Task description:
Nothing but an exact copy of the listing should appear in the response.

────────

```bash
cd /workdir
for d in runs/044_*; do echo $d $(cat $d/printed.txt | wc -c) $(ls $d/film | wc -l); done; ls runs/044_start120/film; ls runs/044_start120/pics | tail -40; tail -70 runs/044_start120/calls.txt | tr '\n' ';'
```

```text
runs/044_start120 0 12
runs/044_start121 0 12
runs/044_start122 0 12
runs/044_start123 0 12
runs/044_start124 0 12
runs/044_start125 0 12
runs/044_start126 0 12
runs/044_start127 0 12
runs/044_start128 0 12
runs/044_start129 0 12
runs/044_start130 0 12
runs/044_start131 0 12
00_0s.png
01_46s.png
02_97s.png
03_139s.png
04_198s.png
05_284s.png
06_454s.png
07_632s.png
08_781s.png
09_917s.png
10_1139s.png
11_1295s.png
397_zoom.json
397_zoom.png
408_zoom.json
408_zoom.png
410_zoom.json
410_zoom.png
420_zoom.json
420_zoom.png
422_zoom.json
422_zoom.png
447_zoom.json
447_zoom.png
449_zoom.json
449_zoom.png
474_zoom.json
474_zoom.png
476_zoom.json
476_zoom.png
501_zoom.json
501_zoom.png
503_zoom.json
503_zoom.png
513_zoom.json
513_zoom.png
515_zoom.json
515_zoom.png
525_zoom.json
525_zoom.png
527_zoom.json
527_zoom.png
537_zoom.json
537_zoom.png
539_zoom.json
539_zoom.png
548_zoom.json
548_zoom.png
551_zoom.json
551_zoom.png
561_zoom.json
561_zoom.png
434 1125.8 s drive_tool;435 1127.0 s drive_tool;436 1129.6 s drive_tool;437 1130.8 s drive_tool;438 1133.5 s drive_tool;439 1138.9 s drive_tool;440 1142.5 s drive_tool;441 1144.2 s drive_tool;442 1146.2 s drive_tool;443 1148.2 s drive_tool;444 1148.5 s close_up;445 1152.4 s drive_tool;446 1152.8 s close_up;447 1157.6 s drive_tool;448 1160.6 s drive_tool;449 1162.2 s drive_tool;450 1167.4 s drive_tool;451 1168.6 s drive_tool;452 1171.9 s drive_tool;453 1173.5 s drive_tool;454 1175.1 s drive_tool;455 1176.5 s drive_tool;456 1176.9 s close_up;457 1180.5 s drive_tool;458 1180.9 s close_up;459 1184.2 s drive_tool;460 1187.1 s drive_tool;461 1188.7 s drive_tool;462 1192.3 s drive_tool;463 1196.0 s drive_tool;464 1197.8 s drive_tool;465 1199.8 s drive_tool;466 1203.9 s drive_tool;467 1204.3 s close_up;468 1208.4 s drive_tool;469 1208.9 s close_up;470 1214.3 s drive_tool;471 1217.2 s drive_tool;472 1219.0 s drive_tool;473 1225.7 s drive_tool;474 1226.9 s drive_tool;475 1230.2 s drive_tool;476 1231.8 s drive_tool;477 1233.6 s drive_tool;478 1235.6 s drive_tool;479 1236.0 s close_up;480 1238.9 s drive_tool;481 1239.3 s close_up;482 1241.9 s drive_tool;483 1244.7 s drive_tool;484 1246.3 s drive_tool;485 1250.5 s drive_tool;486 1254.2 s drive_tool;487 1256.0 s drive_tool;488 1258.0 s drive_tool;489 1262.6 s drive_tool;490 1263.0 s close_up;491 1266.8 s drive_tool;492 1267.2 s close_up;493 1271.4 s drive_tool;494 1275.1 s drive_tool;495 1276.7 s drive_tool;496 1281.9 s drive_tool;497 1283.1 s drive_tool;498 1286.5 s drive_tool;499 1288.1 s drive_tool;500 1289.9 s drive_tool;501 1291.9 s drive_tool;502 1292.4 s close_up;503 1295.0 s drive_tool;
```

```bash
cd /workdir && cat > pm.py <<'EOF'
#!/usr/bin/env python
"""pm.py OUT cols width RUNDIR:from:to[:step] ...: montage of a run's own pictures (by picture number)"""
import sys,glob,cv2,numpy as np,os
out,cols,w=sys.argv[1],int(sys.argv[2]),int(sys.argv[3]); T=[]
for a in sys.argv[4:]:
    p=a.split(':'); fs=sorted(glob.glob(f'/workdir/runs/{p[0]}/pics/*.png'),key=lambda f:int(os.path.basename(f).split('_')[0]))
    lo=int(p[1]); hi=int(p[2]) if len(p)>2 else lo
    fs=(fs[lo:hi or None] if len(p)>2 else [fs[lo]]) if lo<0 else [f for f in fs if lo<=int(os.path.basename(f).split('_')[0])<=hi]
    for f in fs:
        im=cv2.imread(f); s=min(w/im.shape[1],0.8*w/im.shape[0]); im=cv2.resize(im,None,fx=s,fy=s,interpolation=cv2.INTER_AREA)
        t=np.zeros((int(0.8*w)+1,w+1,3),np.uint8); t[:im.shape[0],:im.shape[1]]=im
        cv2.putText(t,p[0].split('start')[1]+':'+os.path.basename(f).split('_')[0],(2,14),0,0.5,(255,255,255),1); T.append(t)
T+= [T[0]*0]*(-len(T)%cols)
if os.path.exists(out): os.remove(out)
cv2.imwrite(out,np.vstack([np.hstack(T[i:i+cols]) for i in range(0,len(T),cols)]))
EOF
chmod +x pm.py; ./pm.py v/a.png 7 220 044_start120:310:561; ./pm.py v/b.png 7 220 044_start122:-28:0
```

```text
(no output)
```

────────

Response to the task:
```bash
cd /workdir
for d in runs/044_*; do echo $d $(cat $d/printed.txt | wc -c) $(ls $d/film | wc -l); done; ls runs/044_start120/film; ls runs/044_start120/pics | tail -40; tail -70 runs/044_start120/calls.txt | tr '\n' ';'
```

```text
runs/044_start120 0 12
runs/044_start121 0 12
runs/044_start122 0 12
runs/044_start123 0 12
runs/044_start124 0 12
runs/044_start125 0 12
runs/044_start126 0 12
runs/044_start127 0 12
runs/044_start128 0 12
runs/044_start129 0 12
runs/044_start130 0 12
runs/044_start131 0 12
00_0s.png
01_46s.png
02_97s.png
03_139s.png
04_198s.png
05_284s.png
06_454s.png
07_632s.png
08_781s.png
09_917s.png
10_1139s.png
11_1295s.png
397_zoom.json
397_zoom.png
408_zoom.json
408_zoom.png
410_zoom.json
410_zoom.png
420_zoom.json
420_zoom.png
422_zoom.json
422_zoom.png
447_zoom.json
447_zoom.png
449_zoom.json
449_zoom.png
474_zoom.json
474_zoom.png
476_zoom.json
476_zoom.png
501_zoom.json
501_zoom.png
503_zoom.json
503_zoom.png
513_zoom.json
513_zoom.png
515_zoom.json
515_zoom.png
525_zoom.json
525_zoom.png
527_zoom.json
527_zoom.png
537_zoom.json
537_zoom.png
539_zoom.json
539_zoom.png
548_zoom.json
548_zoom.png
551_zoom.json
551_zoom.png
561_zoom.json
561_zoom.png
434 1125.8 s drive_tool;435 1127.0 s drive_tool;436 1129.6 s drive_tool;437 1130.8 s drive_tool;438 1133.5 s drive_tool;439 1138.9 s drive_tool;440 1142.5 s drive_tool;441 1144.2 s drive_tool;442 1146.2 s drive_tool;443 1148.2 s drive_tool;444 1148.5 s close_up;445 1152.4 s drive_tool;446 1152.8 s close_up;447 1157.6 s drive_tool;448 1160.6 s drive_tool;449 1162.2 s drive_tool;450 1167.4 s drive_tool;451 1168.6 s drive_tool;452 1171.9 s drive_tool;453 1173.5 s drive_tool;454 1175.1 s drive_tool;455 1176.5 s drive_tool;456 1176.9 s close_up;457 1180.5 s drive_tool;458 1180.9 s close_up;459 1184.2 s drive_tool;460 1187.1 s drive_tool;461 1188.7 s drive_tool;462 1192.3 s drive_tool;463 1196.0 s drive_tool;464 1197.8 s drive_tool;465 1199.8 s drive_tool;466 1203.9 s drive_tool;467 1204.3 s close_up;468 1208.4 s drive_tool;469 1208.9 s close_up;470 1214.3 s drive_tool;471 1217.2 s drive_tool;472 1219.0 s drive_tool;473 1225.7 s drive_tool;474 1226.9 s drive_tool;475 1230.2 s drive_tool;476 1231.8 s drive_tool;477 1233.6 s drive_tool;478 1235.6 s drive_tool;479 1236.0 s close_up;480 1238.9 s drive_tool;481 1239.3 s close_up;482 1241.9 s drive_tool;483 1244.7 s drive_tool;484 1246.3 s drive_tool;485 1250.5 s drive_tool;486 1254.2 s drive_tool;487 1256.0 s drive_tool;488 1258.0 s drive_tool;489 1262.6 s drive_tool;490 1263.0 s close_up;491 1266.8 s drive_tool;492 1267.2 s close_up;493 1271.4 s drive_tool;494 1275.1 s drive_tool;495 1276.7 s drive_tool;496 1281.9 s drive_tool;497 1283.1 s drive_tool;498 1286.5 s drive_tool;499 1288.1 s drive_tool;500 1289.9 s drive_tool;501 1291.9 s drive_tool;502 1292.4 s close_up;503 1295.0 s drive_tool;
```

```bash
cd /workdir && cat > pm.py <<'EOF'
#!/usr/bin/env python
"""pm.py OUT cols width RUNDIR:from:to[:step] ...: montage of a run's own pictures (by picture number)"""
import sys,glob,cv2,numpy as np,os
out,cols,w=sys.argv[1],int(sys.argv[2]),int(sys.argv[3]); T=[]
for a in sys.argv[4:]:
    p=a.split(':'); fs=sorted(glob.glob(f'/workdir/runs/{p[0]}/pics/*.png'),key=lambda f:int(os.path.basename(f).split('_')[0]))
    lo=int(p[1]); hi=int(p[2]) if len(p)>2 else lo
    fs=(fs[lo:hi or None] if len(p)>2 else [fs[lo]]) if lo<0 else [f for f in fs if lo<=int(os.path.basename(f).split('_')[0])<=hi]
    for f in fs:
        im=cv2.imread(f); s=min(w/im.shape[1],0.8*w/im.shape[0]); im=cv2.resize(im,None,fx=s,fy=s,interpolation=cv2.INTER_AREA)
        t=np.zeros((int(0.8*w)+1,w+1,3),np.uint8); t[:im.shape[0],:im.shape[1]]=im
        cv2.putText(t,p[0].split('start')[1]+':'+os.path.basename(f).split('_')[0],(2,14),0,0.5,(255,255,255),1); T.append(t)
T+= [T[0]*0]*(-len(T)%cols)
if os.path.exists(out): os.remove(out)
cv2.imwrite(out,np.vstack([np.hstack(T[i:i+cols]) for i in range(0,len(T),cols)]))
EOF
chmod +x pm.py; ./pm.py v/a.png 7 220 044_start120:310:561; ./pm.py v/b.png 7 220 044_start122:-28:0
```

```text
(no output)
```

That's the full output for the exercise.